Top 10 healthy — and budget-friendly — foods

Jan 16, 2012 at 8:33 a.m. ET

Meal planning can be frustrating, especially if you're pressed for time. Add to that being on a strict budget (as many of us are, thanks to holiday spending), and you have a recipe for stress. To help keep your meals tasty, healthy and budget-friendly, we put together a list of 10 foods that are not only nutritious and versatile, but affordable, too.

Woman cooking carrots


Rabbits might be onto something when it comes to their preference for carrots. This popular vegetable is packed with beta carotene and fiber, and it's also very versatile. There are lots of ways to use carrots other than just eating them raw (though that's good, too). Grate them into a salad, blend them into use in a soup, or even roast carrots for a tangy, healthy side dish. Toss them with olive oil and sea salt and roast them for 30 minutes at 400 degrees F.

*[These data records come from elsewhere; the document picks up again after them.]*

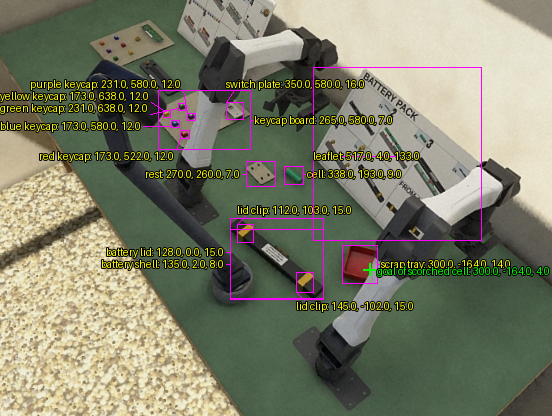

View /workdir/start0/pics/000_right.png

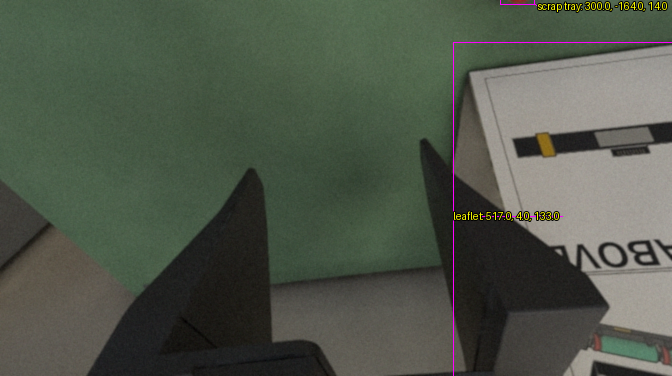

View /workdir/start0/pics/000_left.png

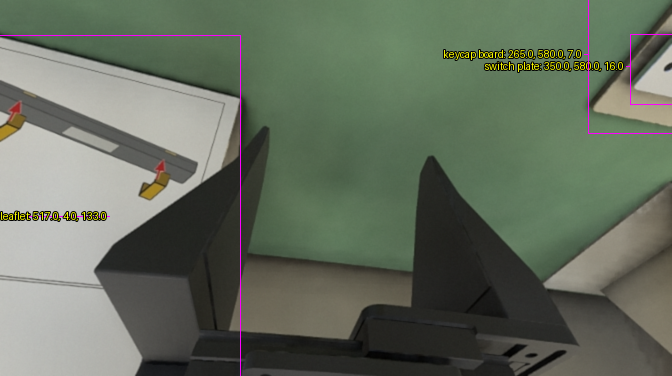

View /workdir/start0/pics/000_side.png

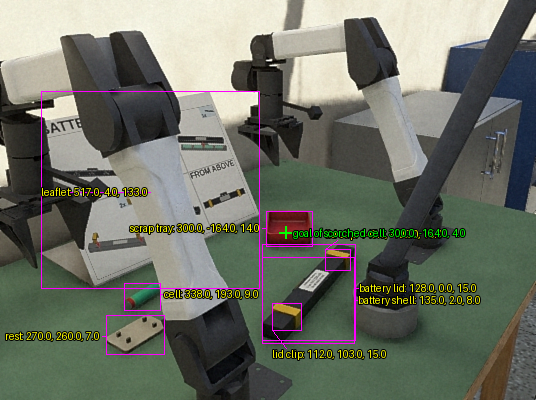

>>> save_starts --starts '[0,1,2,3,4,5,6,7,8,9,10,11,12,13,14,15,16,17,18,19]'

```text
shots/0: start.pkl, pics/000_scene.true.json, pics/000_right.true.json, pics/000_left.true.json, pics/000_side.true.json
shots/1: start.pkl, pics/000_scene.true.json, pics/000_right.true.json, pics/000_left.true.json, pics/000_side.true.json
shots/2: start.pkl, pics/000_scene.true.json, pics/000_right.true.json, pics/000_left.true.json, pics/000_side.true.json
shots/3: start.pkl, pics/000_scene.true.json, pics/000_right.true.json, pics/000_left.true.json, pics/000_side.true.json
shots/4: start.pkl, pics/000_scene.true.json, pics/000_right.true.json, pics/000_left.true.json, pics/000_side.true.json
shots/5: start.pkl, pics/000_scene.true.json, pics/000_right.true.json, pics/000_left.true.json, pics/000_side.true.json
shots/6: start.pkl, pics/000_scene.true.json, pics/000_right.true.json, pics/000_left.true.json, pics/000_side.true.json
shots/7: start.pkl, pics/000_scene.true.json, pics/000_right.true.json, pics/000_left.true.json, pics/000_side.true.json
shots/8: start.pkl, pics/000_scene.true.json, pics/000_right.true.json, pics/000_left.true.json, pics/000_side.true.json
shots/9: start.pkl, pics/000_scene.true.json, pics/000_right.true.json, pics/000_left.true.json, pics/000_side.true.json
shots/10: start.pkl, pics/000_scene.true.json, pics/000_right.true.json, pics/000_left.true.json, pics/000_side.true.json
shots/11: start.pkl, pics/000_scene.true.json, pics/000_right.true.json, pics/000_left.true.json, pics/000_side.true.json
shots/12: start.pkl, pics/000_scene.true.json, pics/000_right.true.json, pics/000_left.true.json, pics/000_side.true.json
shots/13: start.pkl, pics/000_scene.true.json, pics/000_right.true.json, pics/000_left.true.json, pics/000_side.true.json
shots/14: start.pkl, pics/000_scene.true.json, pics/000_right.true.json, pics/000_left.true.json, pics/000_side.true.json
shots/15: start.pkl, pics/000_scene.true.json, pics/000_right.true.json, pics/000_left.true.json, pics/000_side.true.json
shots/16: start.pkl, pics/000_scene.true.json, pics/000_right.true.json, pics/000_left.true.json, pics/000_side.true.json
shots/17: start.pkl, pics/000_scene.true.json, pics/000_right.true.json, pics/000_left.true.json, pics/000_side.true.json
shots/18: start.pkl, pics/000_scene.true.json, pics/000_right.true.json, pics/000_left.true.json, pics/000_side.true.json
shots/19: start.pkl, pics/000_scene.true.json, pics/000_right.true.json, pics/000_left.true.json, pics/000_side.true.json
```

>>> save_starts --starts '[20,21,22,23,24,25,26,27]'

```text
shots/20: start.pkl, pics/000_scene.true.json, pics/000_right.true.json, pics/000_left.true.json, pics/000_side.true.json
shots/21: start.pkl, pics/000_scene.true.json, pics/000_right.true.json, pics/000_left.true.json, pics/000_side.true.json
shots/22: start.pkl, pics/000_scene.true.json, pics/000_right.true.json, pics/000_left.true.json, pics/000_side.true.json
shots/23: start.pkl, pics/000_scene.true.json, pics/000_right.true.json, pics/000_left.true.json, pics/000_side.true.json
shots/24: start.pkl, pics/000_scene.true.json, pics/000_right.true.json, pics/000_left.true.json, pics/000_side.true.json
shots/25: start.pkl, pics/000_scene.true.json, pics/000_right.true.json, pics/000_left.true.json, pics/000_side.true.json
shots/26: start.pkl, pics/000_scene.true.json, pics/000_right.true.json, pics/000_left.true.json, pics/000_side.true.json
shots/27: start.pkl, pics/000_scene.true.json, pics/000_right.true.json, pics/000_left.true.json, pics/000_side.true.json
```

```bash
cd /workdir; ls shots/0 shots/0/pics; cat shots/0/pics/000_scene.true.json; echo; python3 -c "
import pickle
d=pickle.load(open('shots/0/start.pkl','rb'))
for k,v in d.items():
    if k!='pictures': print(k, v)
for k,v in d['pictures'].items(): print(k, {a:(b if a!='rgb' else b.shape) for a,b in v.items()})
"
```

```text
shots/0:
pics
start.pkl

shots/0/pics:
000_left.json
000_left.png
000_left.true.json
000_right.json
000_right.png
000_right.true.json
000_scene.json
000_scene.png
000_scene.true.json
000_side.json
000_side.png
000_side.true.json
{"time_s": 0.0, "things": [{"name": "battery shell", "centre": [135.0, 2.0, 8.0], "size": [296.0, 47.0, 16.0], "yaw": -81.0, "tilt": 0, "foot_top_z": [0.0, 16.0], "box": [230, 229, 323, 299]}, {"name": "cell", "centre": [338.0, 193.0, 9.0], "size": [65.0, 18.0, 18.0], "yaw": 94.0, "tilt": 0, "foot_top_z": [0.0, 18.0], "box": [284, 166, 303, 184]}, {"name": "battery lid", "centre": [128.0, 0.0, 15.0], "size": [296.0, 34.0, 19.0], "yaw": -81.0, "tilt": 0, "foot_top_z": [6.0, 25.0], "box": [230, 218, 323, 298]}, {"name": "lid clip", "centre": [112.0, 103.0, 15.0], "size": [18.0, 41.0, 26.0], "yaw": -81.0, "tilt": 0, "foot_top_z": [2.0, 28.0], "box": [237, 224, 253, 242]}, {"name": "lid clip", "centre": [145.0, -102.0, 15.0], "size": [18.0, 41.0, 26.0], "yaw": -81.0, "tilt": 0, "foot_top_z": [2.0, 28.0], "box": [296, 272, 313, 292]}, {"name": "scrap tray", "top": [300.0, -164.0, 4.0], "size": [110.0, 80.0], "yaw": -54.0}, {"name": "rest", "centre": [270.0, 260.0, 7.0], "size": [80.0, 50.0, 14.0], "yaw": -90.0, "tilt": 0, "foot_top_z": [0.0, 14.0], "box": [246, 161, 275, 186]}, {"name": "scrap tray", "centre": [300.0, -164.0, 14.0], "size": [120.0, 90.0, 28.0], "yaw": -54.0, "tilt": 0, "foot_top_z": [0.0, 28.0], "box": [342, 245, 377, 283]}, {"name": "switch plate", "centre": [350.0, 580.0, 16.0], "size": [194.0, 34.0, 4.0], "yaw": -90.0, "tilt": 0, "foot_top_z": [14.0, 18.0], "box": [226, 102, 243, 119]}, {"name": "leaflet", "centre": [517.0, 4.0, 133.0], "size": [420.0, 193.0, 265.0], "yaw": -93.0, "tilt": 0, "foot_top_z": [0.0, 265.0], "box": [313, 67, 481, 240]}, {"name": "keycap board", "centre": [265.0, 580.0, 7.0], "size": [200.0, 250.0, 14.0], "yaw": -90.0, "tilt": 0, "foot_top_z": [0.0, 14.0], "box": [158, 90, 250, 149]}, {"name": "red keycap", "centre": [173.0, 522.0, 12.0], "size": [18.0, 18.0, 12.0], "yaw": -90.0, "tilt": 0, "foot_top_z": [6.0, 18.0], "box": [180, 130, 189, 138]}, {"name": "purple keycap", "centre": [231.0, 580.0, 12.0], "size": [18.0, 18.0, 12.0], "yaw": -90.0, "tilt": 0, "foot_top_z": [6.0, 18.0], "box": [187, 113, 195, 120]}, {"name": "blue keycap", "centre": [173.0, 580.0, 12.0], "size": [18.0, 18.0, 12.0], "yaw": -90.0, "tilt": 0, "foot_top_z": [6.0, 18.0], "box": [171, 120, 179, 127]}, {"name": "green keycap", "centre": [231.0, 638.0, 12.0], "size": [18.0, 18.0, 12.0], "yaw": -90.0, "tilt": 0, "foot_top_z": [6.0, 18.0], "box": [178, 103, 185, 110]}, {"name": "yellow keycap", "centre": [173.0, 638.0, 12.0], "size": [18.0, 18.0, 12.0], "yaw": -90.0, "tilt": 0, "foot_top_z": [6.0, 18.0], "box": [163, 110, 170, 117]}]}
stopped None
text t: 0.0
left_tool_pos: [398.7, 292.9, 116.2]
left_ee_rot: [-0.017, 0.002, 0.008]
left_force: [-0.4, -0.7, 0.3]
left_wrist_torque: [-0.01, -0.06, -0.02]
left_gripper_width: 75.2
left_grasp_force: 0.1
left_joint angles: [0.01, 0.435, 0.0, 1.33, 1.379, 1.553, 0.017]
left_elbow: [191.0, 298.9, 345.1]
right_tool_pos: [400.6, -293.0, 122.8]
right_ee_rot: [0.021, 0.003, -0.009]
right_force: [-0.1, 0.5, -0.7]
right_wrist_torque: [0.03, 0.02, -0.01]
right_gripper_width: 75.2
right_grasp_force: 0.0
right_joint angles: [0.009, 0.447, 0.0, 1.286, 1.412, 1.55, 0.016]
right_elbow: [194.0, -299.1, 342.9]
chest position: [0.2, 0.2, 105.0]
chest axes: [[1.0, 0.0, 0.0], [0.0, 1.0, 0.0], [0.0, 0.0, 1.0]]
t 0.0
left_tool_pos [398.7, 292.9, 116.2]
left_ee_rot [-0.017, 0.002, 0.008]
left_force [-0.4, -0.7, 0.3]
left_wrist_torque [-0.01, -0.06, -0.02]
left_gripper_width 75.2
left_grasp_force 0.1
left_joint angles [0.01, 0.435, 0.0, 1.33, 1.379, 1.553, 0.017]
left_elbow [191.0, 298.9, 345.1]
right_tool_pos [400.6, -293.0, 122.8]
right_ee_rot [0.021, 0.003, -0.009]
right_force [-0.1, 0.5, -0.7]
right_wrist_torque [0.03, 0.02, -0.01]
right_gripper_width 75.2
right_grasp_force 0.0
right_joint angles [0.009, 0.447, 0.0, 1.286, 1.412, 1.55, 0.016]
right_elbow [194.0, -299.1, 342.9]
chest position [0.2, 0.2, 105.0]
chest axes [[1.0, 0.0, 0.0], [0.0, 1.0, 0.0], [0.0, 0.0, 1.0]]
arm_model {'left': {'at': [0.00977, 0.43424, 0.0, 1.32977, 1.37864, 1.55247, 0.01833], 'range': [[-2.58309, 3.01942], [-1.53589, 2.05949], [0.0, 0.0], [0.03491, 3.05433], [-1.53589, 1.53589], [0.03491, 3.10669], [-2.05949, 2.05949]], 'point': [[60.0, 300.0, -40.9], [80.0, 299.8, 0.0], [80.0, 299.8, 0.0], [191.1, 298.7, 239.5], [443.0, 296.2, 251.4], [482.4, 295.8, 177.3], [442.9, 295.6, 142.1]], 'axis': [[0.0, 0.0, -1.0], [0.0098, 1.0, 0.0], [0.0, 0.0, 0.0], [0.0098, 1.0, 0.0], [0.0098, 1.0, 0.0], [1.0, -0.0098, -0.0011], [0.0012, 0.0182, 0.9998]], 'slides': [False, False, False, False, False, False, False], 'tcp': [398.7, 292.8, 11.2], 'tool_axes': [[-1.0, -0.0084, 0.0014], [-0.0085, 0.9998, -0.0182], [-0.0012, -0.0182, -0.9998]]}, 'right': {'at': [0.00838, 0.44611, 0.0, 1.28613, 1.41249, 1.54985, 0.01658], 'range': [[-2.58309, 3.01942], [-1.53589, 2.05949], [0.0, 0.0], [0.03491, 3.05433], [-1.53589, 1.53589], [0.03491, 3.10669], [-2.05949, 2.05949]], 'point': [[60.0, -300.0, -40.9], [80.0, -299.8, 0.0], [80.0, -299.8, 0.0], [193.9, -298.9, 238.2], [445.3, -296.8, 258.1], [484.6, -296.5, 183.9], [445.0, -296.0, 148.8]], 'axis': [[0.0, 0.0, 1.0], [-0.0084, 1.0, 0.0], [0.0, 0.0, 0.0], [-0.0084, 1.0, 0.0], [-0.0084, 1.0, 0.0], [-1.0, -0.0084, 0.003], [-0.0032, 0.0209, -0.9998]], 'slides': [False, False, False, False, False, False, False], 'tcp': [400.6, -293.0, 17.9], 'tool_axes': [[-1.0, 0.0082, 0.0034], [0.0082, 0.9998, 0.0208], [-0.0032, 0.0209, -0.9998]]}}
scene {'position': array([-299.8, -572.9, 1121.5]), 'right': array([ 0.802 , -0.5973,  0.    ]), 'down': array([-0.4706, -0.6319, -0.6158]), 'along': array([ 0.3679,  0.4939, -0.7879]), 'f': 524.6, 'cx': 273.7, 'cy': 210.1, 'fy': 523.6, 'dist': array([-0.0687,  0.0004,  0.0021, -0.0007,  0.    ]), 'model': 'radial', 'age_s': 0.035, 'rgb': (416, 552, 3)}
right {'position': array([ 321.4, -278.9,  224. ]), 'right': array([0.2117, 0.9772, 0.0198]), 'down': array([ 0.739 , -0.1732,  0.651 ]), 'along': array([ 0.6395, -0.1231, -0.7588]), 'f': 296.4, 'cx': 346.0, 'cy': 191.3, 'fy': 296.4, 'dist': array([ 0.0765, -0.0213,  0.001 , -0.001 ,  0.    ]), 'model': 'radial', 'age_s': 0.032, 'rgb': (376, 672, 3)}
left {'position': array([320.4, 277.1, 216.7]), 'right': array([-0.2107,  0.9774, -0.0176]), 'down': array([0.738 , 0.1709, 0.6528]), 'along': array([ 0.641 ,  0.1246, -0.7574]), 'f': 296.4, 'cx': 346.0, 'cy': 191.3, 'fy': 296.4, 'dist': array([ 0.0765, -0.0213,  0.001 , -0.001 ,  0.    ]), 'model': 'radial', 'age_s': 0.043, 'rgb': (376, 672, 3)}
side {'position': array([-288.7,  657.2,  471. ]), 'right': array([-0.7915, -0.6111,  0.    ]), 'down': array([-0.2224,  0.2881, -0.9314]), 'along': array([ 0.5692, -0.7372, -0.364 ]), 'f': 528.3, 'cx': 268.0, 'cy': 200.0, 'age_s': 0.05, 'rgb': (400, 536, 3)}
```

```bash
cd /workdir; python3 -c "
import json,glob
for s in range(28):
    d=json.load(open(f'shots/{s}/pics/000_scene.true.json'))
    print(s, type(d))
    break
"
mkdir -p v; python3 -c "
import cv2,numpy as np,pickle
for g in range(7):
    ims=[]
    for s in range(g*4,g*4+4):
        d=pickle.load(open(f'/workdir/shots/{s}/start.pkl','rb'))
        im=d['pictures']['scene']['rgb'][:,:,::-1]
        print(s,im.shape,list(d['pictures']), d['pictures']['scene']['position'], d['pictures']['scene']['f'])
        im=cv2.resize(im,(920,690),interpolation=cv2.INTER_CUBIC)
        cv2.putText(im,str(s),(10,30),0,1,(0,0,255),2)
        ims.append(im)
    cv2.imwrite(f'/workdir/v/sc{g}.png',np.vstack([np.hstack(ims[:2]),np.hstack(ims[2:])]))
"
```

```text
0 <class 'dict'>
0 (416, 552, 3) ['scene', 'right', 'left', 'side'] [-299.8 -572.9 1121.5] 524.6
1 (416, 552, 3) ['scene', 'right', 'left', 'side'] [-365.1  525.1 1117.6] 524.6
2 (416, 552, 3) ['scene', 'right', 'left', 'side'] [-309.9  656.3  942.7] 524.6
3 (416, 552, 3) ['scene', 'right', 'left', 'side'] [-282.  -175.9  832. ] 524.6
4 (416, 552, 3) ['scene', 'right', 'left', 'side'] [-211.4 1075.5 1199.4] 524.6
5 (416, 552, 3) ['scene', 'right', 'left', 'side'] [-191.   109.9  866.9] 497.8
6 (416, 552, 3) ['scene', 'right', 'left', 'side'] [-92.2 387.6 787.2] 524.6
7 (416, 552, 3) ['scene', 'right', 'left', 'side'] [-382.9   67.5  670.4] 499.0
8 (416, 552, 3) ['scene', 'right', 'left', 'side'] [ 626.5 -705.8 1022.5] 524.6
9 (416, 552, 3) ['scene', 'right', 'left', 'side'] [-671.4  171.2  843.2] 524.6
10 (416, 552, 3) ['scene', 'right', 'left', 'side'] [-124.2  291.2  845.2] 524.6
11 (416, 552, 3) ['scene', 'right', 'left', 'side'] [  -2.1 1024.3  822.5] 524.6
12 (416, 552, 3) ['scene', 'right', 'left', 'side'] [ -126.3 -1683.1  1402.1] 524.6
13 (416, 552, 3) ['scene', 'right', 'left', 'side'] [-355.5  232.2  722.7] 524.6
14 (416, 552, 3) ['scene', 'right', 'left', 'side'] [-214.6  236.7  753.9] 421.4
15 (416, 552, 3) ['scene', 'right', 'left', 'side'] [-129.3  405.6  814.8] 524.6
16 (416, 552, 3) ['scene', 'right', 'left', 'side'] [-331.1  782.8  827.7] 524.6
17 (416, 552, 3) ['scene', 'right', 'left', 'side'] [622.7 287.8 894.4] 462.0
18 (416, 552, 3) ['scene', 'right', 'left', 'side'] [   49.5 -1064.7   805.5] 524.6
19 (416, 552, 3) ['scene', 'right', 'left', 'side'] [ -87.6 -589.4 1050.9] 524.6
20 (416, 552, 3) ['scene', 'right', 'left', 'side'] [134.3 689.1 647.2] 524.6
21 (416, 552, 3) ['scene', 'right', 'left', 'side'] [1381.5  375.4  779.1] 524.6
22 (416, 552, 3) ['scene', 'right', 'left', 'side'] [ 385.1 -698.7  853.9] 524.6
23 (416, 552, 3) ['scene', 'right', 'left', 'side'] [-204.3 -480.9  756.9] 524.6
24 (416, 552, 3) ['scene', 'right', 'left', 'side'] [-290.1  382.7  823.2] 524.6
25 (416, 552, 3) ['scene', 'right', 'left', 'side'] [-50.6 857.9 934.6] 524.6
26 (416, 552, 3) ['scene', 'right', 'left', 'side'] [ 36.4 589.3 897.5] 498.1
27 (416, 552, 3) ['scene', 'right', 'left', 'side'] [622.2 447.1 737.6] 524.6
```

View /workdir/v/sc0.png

If broccoli isn't normally on your shopping list, make sure to add it. This green vegetable is full of folic acid, fiber and calcium, and can be cooked in many different ways. We prefer roasting this tasty vegetable (you can give it the same treatment as you do the carrots, but roast for about half the time). They are also delicious steamed and tossed over a green salad for added fiber, or added to a stir fry.



Beans are an affordable, fiber- and protein-packed food. They also contain B vitamins, as well as iron and calcium. A simple three-bean salad using white beans, chickpeas and kidney beans is a filling side dish or lunch. To the combination of beans, add sliced red and green bell pepper, chopped onion, cooked frozen corn and diced tomato for a Southwestern-inspired salad.


Sweet potato

Sweet potatoes contain more nutrients than regular potatoes and are rich in beta carotene, vitamin C and potassium. For a filling and tasty side dish, try baking them and stuffing them as you would a white potato. Once baked, cut down the center, scoop out the flesh and mix with diced raw or steamed veggies, cooked lentils for protein, and salt and pepper. Add the mixture back into the sweet potato and serve with hummus instead of sour cream for an extra hit of protein and flavor.



Nutty and delicious, lentils are full of protein, fiber and B vitamins. Buy dry lentils in bulk (rather than canned) to save even more money. Add them to soups and stews for a one-two punch of fiber and protein, or for something lighter, make a lentil salad. Add chopped tomato, cucumber onion and feta cheese to cooked, cooled lentils and dress with oil and balsamic vinegar for a quick, Mediterranean-inspired lunch or quick side dish.



Load up on this leafy green for calcium, folic acid, iron and vitamin C. Try to use fresh rather than frozen spinach because frozen can be mushy. If you avoid the pre-washed variety, fresh spinach is a budget-friendly option. Although spinach salad is an easy choice, there are lots of ways to make it a meal. Try making a spinach omelette or topping your pizza with it. You can also blend spinach into soups or even green smoothies for a serious nutrition punch.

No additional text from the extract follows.